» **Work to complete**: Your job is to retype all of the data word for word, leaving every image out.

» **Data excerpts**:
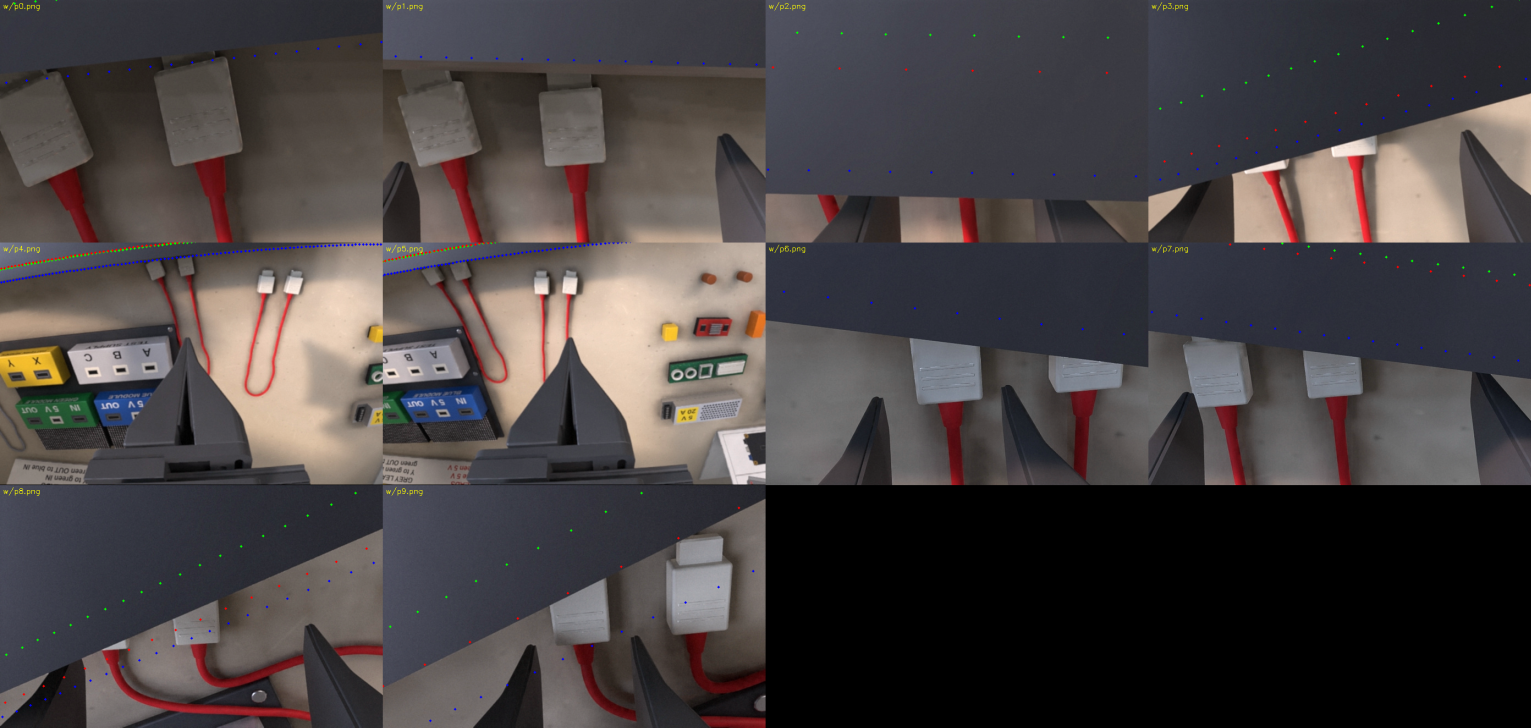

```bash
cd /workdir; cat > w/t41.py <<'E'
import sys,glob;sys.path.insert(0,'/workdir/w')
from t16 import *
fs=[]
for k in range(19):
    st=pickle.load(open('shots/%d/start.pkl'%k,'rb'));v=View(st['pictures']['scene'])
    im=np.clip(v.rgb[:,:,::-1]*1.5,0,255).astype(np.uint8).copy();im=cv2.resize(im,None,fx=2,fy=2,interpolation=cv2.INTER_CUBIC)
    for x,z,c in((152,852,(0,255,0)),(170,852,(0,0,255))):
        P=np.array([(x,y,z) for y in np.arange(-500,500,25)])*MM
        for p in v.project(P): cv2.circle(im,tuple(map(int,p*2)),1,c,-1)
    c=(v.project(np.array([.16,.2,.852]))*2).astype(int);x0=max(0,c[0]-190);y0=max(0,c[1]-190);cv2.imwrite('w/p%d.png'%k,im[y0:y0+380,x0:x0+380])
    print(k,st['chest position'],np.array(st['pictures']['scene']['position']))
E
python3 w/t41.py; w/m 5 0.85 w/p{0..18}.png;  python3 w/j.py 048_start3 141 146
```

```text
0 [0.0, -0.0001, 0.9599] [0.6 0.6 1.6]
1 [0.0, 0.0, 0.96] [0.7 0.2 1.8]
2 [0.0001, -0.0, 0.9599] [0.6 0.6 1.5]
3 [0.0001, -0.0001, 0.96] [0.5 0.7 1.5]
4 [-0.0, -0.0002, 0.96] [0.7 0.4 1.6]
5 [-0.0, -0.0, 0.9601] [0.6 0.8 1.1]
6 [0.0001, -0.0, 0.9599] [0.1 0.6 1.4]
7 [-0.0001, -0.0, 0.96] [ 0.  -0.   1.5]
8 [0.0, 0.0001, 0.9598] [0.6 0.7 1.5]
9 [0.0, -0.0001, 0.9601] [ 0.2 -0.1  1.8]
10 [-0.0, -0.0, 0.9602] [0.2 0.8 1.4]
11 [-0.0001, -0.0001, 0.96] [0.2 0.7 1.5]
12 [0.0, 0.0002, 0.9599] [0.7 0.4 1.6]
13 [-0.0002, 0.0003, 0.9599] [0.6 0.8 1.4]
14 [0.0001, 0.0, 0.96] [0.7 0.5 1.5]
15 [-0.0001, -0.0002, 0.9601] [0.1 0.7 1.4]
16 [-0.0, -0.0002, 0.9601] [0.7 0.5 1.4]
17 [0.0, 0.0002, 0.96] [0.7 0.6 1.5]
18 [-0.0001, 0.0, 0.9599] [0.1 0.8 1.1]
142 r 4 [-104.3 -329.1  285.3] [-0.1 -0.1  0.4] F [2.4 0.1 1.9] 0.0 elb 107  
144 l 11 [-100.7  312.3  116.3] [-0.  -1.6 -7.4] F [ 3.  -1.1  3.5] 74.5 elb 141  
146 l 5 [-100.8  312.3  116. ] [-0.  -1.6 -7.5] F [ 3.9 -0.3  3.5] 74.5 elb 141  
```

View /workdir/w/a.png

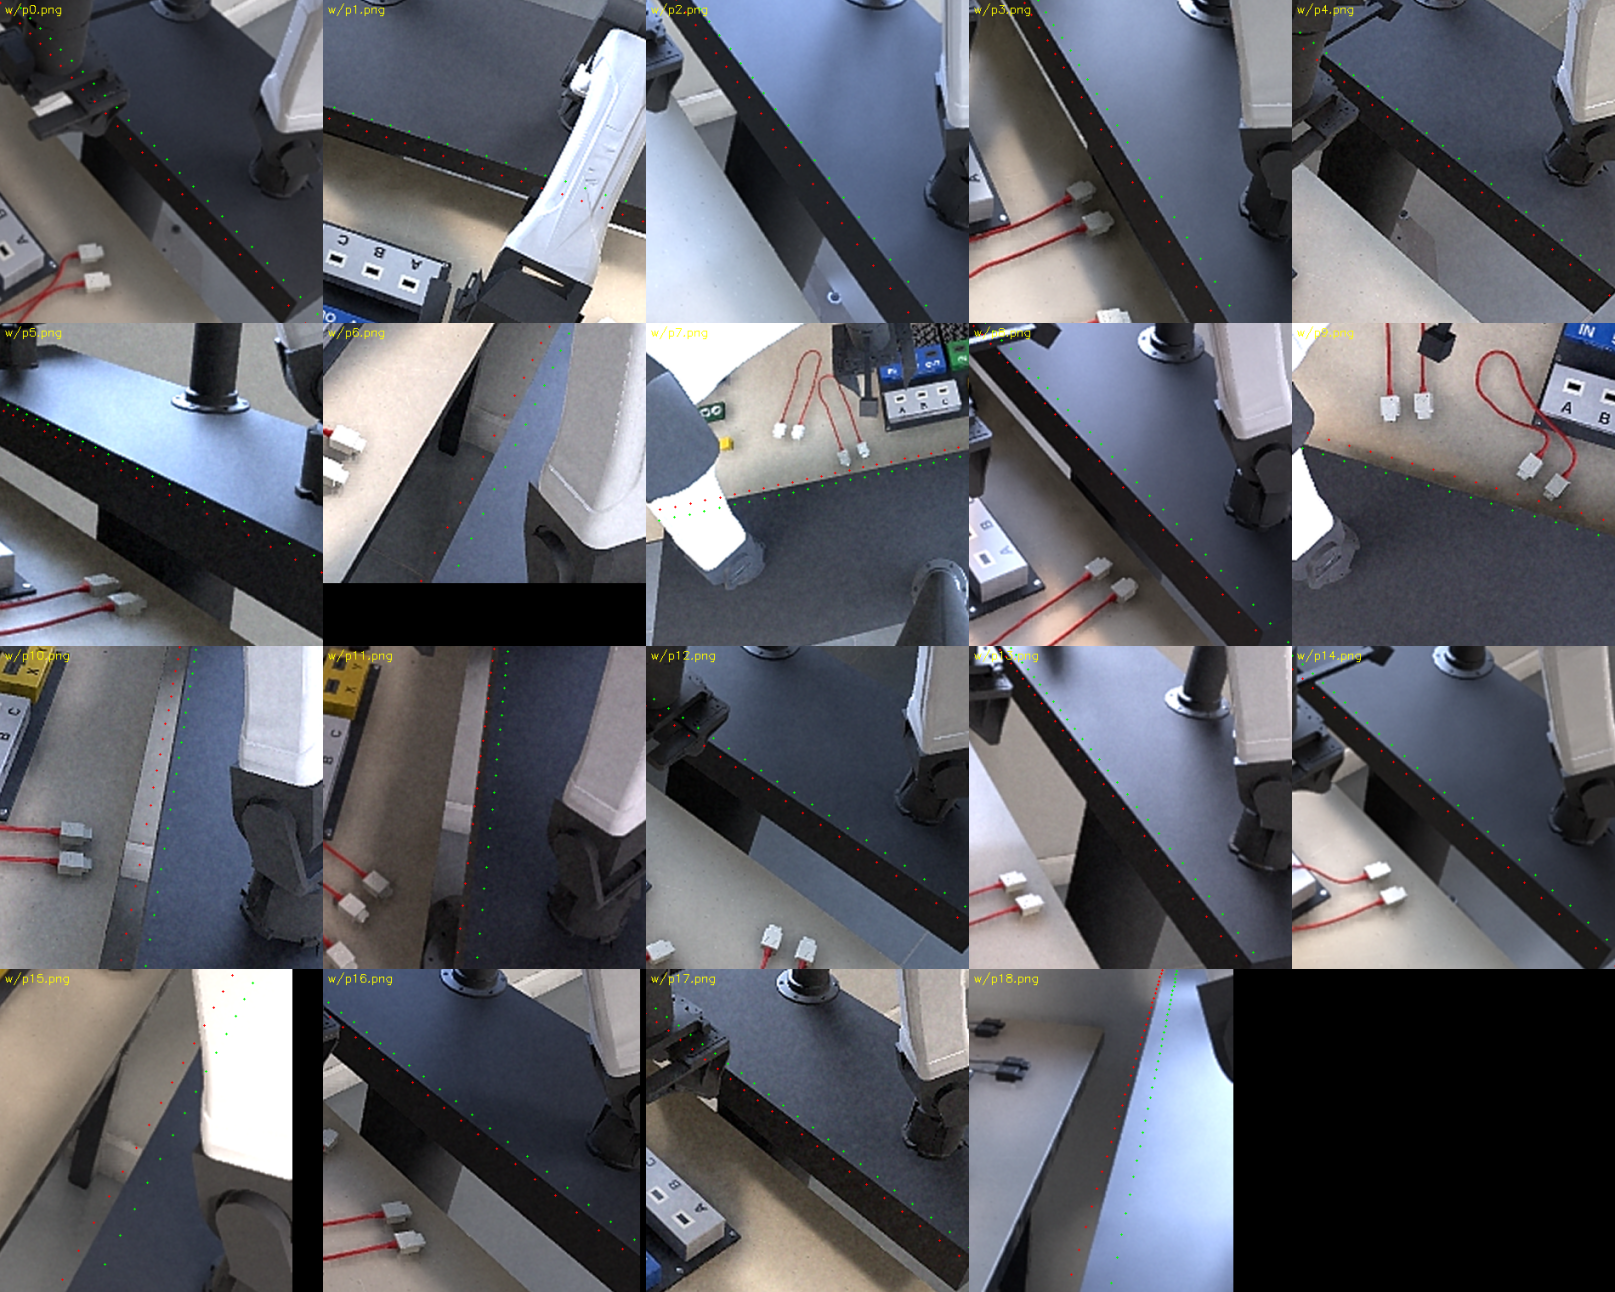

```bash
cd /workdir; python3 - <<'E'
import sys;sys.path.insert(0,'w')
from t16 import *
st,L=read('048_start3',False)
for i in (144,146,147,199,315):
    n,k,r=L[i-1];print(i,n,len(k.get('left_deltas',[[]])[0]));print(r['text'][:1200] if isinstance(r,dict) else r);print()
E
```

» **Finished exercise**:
```bash
cd /workdir; cat > w/t41.py <<'E'
import sys,glob;sys.path.insert(0,'/workdir/w')
from t16 import *
fs=[]
for k in range(19):
    st=pickle.load(open('shots/%d/start.pkl'%k,'rb'));v=View(st['pictures']['scene'])
    im=np.clip(v.rgb[:,:,::-1]*1.5,0,255).astype(np.uint8).copy();im=cv2.resize(im,None,fx=2,fy=2,interpolation=cv2.INTER_CUBIC)
    for x,z,c in((152,852,(0,255,0)),(170,852,(0,0,255))):
        P=np.array([(x,y,z) for y in np.arange(-500,500,25)])*MM
        for p in v.project(P): cv2.circle(im,tuple(map(int,p*2)),1,c,-1)
    c=(v.project(np.array([.16,.2,.852]))*2).astype(int);x0=max(0,c[0]-190);y0=max(0,c[1]-190);cv2.imwrite('w/p%d.png'%k,im[y0:y0+380,x0:x0+380])
    print(k,st['chest position'],np.array(st['pictures']['scene']['position']))
E
python3 w/t41.py; w/m 5 0.85 w/p{0..18}.png;  python3 w/j.py 048_start3 141 146
```

```text
0 [0.0, -0.0001, 0.9599] [0.6 0.6 1.6]
1 [0.0, 0.0, 0.96] [0.7 0.2 1.8]
2 [0.0001, -0.0, 0.9599] [0.6 0.6 1.5]
3 [0.0001, -0.0001, 0.96] [0.5 0.7 1.5]
4 [-0.0, -0.0002, 0.96] [0.7 0.4 1.6]
5 [-0.0, -0.0, 0.9601] [0.6 0.8 1.1]
6 [0.0001, -0.0, 0.9599] [0.1 0.6 1.4]
7 [-0.0001, -0.0, 0.96] [ 0.  -0.   1.5]
8 [0.0, 0.0001, 0.9598] [0.6 0.7 1.5]
9 [0.0, -0.0001, 0.9601] [ 0.2 -0.1  1.8]
10 [-0.0, -0.0, 0.9602] [0.2 0.8 1.4]
11 [-0.0001, -0.0001, 0.96] [0.2 0.7 1.5]
12 [0.0, 0.0002, 0.9599] [0.7 0.4 1.6]
13 [-0.0002, 0.0003, 0.9599] [0.6 0.8 1.4]
14 [0.0001, 0.0, 0.96] [0.7 0.5 1.5]
15 [-0.0001, -0.0002, 0.9601] [0.1 0.7 1.4]
16 [-0.0, -0.0002, 0.9601] [0.7 0.5 1.4]
17 [0.0, 0.0002, 0.96] [0.7 0.6 1.5]
18 [-0.0001, 0.0, 0.9599] [0.1 0.8 1.1]
142 r 4 [-104.3 -329.1  285.3] [-0.1 -0.1  0.4] F [2.4 0.1 1.9] 0.0 elb 107  
144 l 11 [-100.7  312.3  116.3] [-0.  -1.6 -7.4] F [ 3.  -1.1  3.5] 74.5 elb 141  
146 l 5 [-100.8  312.3  116. ] [-0.  -1.6 -7.5] F [ 3.9 -0.3  3.5] 74.5 elb 141  
```

View /workdir/w/a.png


```bash
cd /workdir; python3 - <<'E'
import sys;sys.path.insert(0,'w')
from t16 import *
st,L=read('048_start3',False)
for i in (144,146,147,199,315):
    n,k,r=L[i-1];print(i,n,len(k.get('left_deltas',[[]])[0]));print(r['text'][:1200] if isinstance(r,dict) else r);print()
E
```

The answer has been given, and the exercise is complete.